What happened in Hyderabad
In early 2026, an accountant at a Hyderabad company received a WhatsApp message from an unknown Indian mobile number. The profile photo was her company director. The display name was the director’s full name. The first message was casual, then quickly turned into a business instruction: an urgent vendor payment had to go out, the director was tied up in a meeting, and the staff member should process the transfer right away.
Over a sequence of messages, the accountant initiated transfers totalling ₹1.2 crore to bank accounts the scammer provided. She did what most loyal employees do when the boss asks for something urgent. She acted.
The fraud surfaced 4 days later when the actual director was asked about the payments. By then, the receiving bank account had been frozen by a separate complaint.

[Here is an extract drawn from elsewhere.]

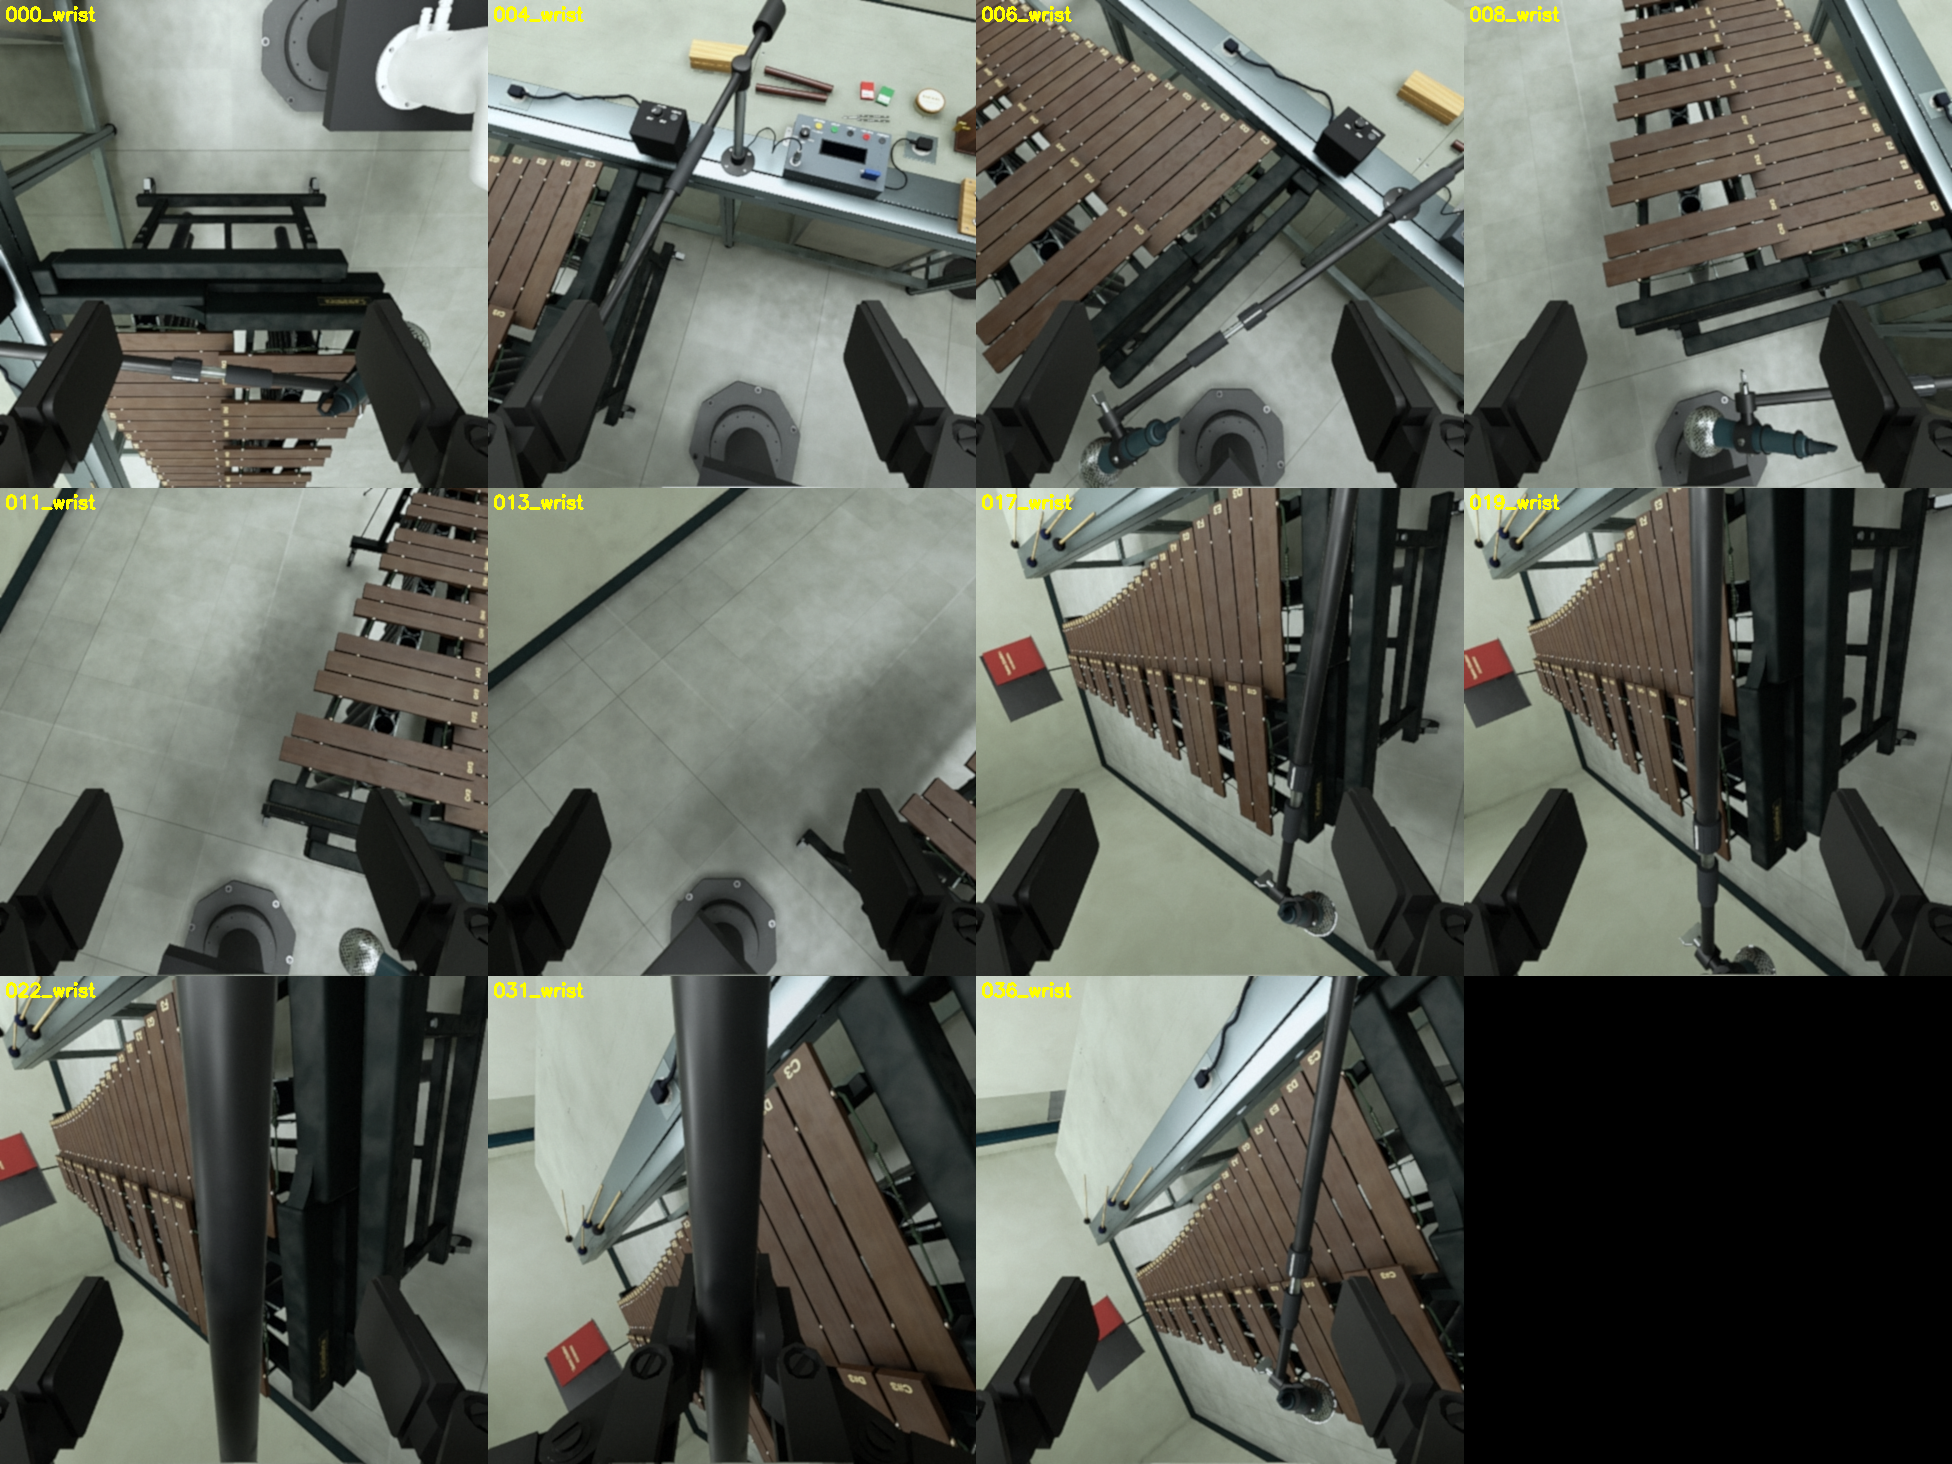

Investigators learned the same mule account had been used in 4 other similar scams across different Indian cities in the weeks before. The pattern was industrial, not opportunistic.
The case was reported by Telangana Today and Newsmeter in their crime reporting through 2026. Variants of the same scam have hit companies in Bengaluru, Mumbai, Chennai, Pune, and Delhi NCR through 2024 and 2025, with losses ranging from ₹40,000 to multiple crores per incident.
How the scam actually works
There is no hacking involved. Nothing technical broke. The scam works because three things are easy to find and one thing is easy to assume.
Three easy-to-find things:
- The director’s photo, usually from LinkedIn, the company About Us page, news mentions, or speaker pages.
- The director’s full name and exact title.
- The names and rough roles of finance or operations staff, again from LinkedIn or the company website.
One easy-to-assume thing:
That a WhatsApp message bearing the boss’s photo and name is from the boss.
The scammer combines these. They buy or rent an Indian SIM card, create a new WhatsApp account, set the display name as the director’s full name, upload the director’s LinkedIn photo, and message the target staff member. The phone number is new and unknown, but the profile feels familiar. That is the entire trick.
The 5-step script
The pattern repeats across cases reported through 2024, 2025, and 2026.
- The opener. A polite first message from an unknown number. “Hi, this is [Director Name]. I changed my number. Please save this.” Sometimes a casual question first: “Are you in office?” or “Free for a quick task?”
- The pretext. The director is in a meeting, on a flight, with an investor, in a hospital, or otherwise unable to take calls. This is the reason given for using WhatsApp instead of calling.
- The instruction. A vendor payment, a client refund, a statutory deposit, a personal urgent transfer that the director will reimburse later. Amounts vary from ₹50,000 in tests to over ₹1 crore in mature attacks.
- The urgency. The transfer must happen within the hour, before market close, before the office closes, before an investor meeting. Speed is the lever.
- The redirect. The bank account provided is in a third party’s name with an explanation: “vendor account is closed, use this routing account” or “personal account of our CA, please transfer there.” The receiving account is always a mule account, never a real vendor.
If you have received messages that look like this, you have already seen the scam. The defence is what you do next.
Why corporates are the target
Three reasons.
Volume of money flowing. Even small companies move lakhs in routine vendor payments every month. A single fraudulent transfer of ₹5 to 50 lakh fits inside normal operating cash flow and does not trigger immediate alerts.
Distributed authority. In most Indian SMEs and startups, finance staff are trusted to act on director instructions without a formal four-eyes approval flow. A WhatsApp message from the boss is treated as a valid instruction.
Public director identity. Funded startups and growing SMEs publicise their founders and leadership. LinkedIn profiles, podcast appearances, speaker bios, and press coverage make a director’s name and photo trivial to harvest.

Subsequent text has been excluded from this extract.